Asset Retirement Obligations (“AROs”) – Effective January 1, 2003, the Company adopted Statement of Financial Accounting Standards (“SFAS”) No. 143, “Accounting for Asset Retirement Obligations,” (see note 9 for further details). This Statement requires that the Company recognize liabilities related to the legal obligations associated with the retirement of its tangible long-lived assets in the periods in which the obligations are incurred (typically when the assets are installed) if a reasonable estimate of fair value can be made. These obligations include the required plugging and abandonment of oil and gas wells and the restoration of certain sites at the time of abandonment.
Under SFAS No. 143, liabilities for asset retirement obligations are initially recorded at fair values and the carrying values of the related assets are increased by corresponding amounts. Over time, changes in the present value of the liabilities are accreted and expensed and the capitalized asset costs are depreciated over the useful lives of the corresponding assets. Recognized liability amounts are based upon future retirement cost estimates and incorporate many assumptions such as expected economic recoveries of crude oil and natural gas, time to abandonment, future inflation rates and the risk free rate of interest adjusted for the Company’s credit costs. Future revisions to ARO estimates will impact the present value of existing ARO liabilities and corresponding adjustments will be made to the capitalized asset retirement costs balance.

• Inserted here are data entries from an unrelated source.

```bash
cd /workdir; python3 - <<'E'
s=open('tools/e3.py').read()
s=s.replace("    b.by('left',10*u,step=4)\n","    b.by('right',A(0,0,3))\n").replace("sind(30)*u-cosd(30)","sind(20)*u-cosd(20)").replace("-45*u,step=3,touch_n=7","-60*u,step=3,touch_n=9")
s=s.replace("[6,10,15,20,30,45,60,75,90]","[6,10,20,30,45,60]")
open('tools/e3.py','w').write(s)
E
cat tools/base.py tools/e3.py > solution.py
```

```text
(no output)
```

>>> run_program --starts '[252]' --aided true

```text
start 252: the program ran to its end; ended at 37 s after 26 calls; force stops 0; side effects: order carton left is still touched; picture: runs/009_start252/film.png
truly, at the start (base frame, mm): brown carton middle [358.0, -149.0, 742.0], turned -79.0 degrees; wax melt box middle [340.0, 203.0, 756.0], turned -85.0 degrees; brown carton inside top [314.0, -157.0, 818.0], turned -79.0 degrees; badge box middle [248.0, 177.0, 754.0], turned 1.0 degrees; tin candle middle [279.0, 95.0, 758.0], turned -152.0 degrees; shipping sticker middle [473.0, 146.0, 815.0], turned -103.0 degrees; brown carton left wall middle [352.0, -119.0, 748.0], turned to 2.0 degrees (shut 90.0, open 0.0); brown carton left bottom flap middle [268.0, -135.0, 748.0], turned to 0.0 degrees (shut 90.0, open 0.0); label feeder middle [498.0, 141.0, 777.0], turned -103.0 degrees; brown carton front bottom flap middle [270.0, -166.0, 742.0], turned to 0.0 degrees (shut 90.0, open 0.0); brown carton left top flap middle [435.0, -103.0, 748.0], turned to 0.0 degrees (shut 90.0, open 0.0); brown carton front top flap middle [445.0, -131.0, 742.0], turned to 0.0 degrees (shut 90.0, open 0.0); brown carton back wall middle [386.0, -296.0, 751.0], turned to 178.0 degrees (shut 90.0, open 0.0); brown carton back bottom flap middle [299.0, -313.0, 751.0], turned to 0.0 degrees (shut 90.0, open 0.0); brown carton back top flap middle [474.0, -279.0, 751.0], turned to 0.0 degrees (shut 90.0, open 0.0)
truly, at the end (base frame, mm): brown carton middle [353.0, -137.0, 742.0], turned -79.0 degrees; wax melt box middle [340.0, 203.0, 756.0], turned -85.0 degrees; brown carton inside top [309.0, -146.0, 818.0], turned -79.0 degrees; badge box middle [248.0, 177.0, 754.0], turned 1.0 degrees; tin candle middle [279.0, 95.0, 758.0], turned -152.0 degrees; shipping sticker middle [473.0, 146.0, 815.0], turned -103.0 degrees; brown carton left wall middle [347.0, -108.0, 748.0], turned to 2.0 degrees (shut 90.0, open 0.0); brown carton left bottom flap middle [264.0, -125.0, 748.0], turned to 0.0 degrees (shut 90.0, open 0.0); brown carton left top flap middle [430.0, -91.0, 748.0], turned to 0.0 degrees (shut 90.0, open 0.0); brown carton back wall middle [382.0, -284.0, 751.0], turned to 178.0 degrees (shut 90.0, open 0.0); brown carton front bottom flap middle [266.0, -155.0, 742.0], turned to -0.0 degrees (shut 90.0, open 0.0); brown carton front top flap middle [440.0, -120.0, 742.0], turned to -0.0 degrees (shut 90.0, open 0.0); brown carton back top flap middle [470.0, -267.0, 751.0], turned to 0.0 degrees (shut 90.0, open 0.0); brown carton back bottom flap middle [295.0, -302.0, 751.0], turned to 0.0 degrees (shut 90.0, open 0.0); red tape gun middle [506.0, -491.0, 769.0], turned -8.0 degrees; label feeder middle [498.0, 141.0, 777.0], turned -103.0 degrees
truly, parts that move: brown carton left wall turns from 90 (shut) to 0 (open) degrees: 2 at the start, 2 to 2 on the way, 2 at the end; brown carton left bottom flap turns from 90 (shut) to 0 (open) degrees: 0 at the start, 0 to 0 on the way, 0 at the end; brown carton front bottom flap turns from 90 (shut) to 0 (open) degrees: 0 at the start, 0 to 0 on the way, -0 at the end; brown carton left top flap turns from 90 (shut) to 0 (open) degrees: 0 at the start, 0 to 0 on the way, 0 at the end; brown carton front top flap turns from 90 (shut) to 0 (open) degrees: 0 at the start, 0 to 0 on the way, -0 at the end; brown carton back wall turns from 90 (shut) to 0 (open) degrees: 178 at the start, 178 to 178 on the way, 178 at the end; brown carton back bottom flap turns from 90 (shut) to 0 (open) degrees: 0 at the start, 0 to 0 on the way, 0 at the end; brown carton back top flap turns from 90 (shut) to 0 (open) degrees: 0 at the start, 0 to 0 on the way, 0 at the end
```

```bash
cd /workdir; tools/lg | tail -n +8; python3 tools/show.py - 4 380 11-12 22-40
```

Oil and Gas Exploration and Development Costs – The Company follows the successful efforts method of accounting for oil and gas activities. Acquisition costs of exploratory acreage are capitalized when incurred. Such costs related to the portion of properties expected to be non-commercial, based on exploratory experience and judgement, are amortized for impairment over the shorter of the exploratory period or the lease/concession holding period. Costs of successful leases are transferred to proved properties. Geological and geophysical costs for exploration and leasehold rental for unproved properties are expensed.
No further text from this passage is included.